Acknowledgments

A book about funding the work of others owes its own debts, and they are many.

The Practitioners and Teachers

This book stands on the shoulders of the grant writing educators who refused to keep the craft a secret. Ellen Karsh and Arlen Sue Fox, whose The Only Grant-Writing Book You'll Ever Need made the nonprofit proposal approachable for a generation of overworked development staff. Stephen Russell and David Morrison, whose Grant Application Writer's Workbook dissected the NIH proposal with a precision that taught countless investigators to think like reviewers. Tori O'Neal-McElrath, whose Winning Grants Step by Step gave small organizations a path through the foundation process. Andy Robinson, Cheryl Carter New and James Aaron Quick, and the many workshop leaders whose handouts have circulated, photocopied and beloved, through nonprofit offices and university research-development units for decades. We have tried to gather what they taught separately into a single place.

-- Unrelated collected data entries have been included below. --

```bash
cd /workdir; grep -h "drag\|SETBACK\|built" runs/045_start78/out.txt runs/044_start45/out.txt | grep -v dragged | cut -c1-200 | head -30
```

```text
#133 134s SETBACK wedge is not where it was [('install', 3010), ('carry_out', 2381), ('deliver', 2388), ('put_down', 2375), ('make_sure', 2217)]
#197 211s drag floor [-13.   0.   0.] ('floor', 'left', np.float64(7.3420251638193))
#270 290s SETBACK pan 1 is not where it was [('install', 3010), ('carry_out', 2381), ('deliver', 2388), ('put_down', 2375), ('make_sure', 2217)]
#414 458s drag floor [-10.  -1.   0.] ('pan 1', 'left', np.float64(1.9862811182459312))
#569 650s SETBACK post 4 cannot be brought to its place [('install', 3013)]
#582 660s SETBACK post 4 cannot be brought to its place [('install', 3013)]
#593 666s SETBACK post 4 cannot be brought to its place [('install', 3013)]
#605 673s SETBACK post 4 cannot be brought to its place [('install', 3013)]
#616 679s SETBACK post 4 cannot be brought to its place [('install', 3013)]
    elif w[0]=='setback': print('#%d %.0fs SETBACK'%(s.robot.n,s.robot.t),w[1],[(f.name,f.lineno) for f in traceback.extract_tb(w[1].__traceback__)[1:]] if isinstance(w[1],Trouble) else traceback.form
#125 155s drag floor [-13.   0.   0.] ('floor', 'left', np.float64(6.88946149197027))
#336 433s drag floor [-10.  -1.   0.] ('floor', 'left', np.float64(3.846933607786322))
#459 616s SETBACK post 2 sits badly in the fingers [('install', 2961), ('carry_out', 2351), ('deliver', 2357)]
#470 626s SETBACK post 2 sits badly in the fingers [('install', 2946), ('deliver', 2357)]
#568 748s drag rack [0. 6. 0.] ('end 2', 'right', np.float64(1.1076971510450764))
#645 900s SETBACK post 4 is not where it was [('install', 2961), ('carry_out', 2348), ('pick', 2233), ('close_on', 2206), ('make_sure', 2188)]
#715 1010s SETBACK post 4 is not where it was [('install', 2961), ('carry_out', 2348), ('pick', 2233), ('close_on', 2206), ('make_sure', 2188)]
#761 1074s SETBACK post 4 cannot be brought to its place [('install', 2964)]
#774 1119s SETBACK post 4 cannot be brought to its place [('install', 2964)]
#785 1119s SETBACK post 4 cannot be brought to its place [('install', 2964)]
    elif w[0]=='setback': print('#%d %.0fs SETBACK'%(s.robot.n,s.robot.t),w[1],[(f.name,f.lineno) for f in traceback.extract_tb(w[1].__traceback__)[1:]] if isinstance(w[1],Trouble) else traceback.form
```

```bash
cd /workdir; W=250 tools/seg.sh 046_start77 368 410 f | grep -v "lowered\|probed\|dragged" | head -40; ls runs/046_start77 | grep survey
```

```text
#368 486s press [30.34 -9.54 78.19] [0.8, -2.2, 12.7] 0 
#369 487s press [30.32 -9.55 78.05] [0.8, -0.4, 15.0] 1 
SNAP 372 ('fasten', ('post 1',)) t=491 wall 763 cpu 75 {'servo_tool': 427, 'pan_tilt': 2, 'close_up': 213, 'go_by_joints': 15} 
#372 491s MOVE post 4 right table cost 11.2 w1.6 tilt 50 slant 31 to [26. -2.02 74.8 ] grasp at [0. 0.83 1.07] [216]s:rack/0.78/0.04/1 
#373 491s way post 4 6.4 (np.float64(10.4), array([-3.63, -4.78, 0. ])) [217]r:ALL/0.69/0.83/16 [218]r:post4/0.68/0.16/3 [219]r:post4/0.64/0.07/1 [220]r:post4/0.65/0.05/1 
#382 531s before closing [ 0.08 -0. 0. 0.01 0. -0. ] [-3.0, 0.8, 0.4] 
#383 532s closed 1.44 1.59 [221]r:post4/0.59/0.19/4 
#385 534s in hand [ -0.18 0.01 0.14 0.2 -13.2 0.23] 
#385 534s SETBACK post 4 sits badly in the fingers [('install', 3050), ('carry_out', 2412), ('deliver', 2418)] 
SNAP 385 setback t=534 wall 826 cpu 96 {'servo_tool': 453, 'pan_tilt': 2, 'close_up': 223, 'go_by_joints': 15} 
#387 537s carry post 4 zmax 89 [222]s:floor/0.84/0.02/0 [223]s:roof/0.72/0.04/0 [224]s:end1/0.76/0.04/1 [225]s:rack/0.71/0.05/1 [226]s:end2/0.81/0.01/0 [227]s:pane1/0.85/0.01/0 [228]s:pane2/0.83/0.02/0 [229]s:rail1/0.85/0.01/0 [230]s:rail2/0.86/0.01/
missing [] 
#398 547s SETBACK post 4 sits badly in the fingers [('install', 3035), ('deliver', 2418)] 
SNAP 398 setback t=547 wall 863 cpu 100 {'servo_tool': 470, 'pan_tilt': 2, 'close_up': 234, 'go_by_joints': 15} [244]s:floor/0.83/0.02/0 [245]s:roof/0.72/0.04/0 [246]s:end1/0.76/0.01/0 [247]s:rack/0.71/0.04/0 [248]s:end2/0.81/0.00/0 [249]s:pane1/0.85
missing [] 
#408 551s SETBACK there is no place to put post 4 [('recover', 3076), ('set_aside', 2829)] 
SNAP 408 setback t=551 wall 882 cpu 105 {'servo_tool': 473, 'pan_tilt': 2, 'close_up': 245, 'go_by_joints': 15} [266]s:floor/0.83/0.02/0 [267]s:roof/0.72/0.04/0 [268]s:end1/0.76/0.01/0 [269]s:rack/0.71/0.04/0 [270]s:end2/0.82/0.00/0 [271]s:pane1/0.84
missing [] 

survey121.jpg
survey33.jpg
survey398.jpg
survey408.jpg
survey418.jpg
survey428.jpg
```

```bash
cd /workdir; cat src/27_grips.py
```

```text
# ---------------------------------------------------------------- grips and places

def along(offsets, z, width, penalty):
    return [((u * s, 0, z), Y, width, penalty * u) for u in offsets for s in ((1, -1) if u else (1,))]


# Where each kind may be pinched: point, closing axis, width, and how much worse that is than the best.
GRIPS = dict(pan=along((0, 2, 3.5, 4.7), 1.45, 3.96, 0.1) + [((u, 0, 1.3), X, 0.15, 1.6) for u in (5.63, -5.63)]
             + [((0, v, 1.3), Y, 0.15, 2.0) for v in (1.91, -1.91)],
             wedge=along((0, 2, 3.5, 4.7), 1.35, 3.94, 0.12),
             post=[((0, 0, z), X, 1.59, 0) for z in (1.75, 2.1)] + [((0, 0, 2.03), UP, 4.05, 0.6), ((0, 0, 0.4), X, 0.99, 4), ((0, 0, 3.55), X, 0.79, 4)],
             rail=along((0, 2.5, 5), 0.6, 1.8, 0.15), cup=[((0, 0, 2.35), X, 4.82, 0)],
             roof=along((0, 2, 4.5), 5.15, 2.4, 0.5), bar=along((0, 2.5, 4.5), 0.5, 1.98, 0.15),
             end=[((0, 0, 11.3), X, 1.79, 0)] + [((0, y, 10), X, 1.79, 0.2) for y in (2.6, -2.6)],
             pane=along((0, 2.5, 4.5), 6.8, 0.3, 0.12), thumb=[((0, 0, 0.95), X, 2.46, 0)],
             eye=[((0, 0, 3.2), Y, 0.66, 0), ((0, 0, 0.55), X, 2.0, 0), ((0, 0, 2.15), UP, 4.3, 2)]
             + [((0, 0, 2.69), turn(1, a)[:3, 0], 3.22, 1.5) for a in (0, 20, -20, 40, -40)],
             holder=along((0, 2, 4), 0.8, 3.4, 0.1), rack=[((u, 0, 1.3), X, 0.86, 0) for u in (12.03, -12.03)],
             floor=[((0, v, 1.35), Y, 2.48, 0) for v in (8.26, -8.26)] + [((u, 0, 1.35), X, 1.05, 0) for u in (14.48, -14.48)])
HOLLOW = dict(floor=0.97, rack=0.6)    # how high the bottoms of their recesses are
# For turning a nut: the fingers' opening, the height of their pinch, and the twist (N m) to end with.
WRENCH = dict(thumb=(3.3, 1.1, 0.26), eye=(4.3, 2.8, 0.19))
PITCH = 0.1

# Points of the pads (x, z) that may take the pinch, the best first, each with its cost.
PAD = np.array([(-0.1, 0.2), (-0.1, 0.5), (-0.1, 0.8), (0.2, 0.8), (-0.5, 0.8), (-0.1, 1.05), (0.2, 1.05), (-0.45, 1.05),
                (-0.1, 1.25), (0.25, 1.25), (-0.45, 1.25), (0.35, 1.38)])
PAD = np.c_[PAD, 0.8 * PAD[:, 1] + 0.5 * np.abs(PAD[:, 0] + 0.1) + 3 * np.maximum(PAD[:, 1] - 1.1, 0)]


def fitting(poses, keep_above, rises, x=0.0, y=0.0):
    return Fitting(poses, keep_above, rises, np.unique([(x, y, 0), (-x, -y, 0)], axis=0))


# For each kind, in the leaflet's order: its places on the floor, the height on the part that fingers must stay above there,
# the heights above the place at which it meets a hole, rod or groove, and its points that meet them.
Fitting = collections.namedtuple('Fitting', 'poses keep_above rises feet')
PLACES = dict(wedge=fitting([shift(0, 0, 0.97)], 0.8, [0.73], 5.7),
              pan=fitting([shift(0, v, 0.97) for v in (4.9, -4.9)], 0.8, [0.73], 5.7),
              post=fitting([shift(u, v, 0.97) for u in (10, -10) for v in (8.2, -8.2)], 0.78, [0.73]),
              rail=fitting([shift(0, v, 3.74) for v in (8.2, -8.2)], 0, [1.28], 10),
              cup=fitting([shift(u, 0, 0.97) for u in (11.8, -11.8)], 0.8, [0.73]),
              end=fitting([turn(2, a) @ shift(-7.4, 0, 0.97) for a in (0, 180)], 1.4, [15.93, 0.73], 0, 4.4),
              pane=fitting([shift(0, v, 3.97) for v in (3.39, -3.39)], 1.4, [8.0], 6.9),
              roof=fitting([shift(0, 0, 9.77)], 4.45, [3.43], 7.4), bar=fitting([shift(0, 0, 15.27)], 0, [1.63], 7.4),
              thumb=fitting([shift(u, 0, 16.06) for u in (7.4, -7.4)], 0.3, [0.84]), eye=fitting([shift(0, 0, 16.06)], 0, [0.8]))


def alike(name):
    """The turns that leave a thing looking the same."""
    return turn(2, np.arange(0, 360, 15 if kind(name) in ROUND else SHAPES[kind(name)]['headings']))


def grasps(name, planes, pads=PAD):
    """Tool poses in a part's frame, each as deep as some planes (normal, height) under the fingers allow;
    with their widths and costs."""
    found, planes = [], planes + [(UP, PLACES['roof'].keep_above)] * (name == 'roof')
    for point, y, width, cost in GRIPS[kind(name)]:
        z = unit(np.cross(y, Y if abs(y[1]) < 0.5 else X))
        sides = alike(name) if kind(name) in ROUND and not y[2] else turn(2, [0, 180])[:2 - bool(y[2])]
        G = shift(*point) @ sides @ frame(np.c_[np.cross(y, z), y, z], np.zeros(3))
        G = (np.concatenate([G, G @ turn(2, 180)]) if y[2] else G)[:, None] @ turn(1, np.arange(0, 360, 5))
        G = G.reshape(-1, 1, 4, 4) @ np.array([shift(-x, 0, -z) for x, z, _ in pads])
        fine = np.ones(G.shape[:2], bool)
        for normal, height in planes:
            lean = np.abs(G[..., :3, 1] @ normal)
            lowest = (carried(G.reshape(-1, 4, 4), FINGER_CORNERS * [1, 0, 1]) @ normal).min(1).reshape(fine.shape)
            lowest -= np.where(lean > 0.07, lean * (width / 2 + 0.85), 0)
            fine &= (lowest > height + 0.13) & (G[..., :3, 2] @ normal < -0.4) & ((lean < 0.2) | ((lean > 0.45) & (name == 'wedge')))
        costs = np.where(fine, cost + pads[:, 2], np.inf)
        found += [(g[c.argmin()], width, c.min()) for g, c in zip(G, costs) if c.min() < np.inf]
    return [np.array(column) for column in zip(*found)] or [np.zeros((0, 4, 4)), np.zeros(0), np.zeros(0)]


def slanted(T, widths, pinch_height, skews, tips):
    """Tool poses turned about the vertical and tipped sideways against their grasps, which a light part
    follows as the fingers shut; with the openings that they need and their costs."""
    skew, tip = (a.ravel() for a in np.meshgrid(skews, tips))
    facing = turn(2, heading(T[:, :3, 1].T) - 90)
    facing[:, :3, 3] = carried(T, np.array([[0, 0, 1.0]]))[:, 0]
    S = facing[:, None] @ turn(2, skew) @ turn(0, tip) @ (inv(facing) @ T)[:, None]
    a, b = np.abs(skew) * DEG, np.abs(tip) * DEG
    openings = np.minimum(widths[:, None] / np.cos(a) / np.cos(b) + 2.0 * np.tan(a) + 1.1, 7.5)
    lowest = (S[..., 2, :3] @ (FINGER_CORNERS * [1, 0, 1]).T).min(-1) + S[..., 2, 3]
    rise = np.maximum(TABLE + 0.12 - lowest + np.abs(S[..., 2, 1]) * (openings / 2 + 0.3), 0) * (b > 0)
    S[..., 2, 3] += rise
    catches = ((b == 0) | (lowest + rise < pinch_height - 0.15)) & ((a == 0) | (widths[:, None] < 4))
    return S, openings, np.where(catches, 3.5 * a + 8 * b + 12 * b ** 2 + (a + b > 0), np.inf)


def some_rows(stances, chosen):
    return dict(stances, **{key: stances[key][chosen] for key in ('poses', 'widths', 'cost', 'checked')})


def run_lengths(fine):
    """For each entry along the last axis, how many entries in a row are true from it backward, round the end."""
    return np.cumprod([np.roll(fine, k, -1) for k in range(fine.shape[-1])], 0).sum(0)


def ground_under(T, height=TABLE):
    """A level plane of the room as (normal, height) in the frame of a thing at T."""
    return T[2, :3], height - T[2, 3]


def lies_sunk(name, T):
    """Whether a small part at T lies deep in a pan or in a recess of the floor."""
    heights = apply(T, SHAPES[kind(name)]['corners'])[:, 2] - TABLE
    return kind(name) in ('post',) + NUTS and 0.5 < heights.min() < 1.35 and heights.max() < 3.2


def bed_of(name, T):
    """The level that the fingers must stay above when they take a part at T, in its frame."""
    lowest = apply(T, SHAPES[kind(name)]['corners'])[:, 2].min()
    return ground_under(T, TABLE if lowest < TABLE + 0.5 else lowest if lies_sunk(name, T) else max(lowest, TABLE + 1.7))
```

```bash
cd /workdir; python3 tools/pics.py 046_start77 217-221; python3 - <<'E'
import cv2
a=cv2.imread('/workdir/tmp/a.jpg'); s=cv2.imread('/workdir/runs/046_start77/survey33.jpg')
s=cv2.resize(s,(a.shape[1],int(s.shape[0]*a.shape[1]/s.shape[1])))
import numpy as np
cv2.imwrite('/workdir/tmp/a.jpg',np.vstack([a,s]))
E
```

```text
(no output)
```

The Funders Who Teach in the Open

An enormous amount of what a grant writer needs to know is published by the funders themselves, and the people who write that guidance deserve credit. The program officers at NIH, NSF, and the federal agencies who answer the phone, hold pre-application webinars, and publish detailed instructions are the most underused resource in the field. The staff of community and private foundations who write candid guidelines and take exploratory calls make the relationship-driven world of philanthropy navigable. The reference librarians and the staff behind Candid (formerly the Foundation Center and GuideStar), Grants.gov, NIH RePORTER, and the NSF Award Search built the public infrastructure that makes funder research possible at all.

The Research on How Funding Really Works

Our treatment of reviewer behavior and the realities of the funding system is informed by a growing body of research on peer review and grant allocation: studies of inter-reviewer reliability in study sections, analyses of how success rates and resubmission affect careers, and the open work of organizations studying equity in funding. Where this book makes empirical claims about how review works, we have tried to ground them in that literature or to attribute them honestly as the accumulated experience of practitioners.

The Reviewers' Perspective

Every grant writer becomes a better writer the first time they serve on a review panel. We are grateful to the institutions and funders who invite working professionals and researchers onto their panels, and to the colleagues who have described — candidly, and sometimes ruefully — what it is actually like to read forty proposals in a weekend. Much of the most useful advice in this book comes from that vantage point: not "here is what to write," but "here is what it feels like to read what you wrote."

The Open-Source and Open-Education Movement

This book is free because a community of people believe educational materials should be. It is built with mdBook, the open-source publishing tool, and released under a Creative Commons license in the spirit of the open textbook movement. We are grateful to the DataField.Dev project and the broader open-education community for the conviction that the knowledge required to fund good work should not itself sit behind a paywall.

The Reader

Finally, we acknowledge you — the researcher, the nonprofit professional, the teacher, the artist, the organizer, the founder, the administrator — who picked up a free book to learn a hard skill so you can fund work that matters. The willingness to face the blank page, to absorb a rejection and try again, and to ask for what your mission needs is what gives this book its purpose. Every chapter was written with you, and a real deadline, in mind.

A note on the examples. The grant proposals, budgets, organizations, dollar figures, and reviewer comments used as worked examples throughout this book are either drawn from cited public sources or are composite constructions created for teaching. Composite examples do not depict any real person, organization, or funded project. Funder names, mechanisms, and review criteria are described from public guidance that changes over time; always verify current requirements with the funder before you submit.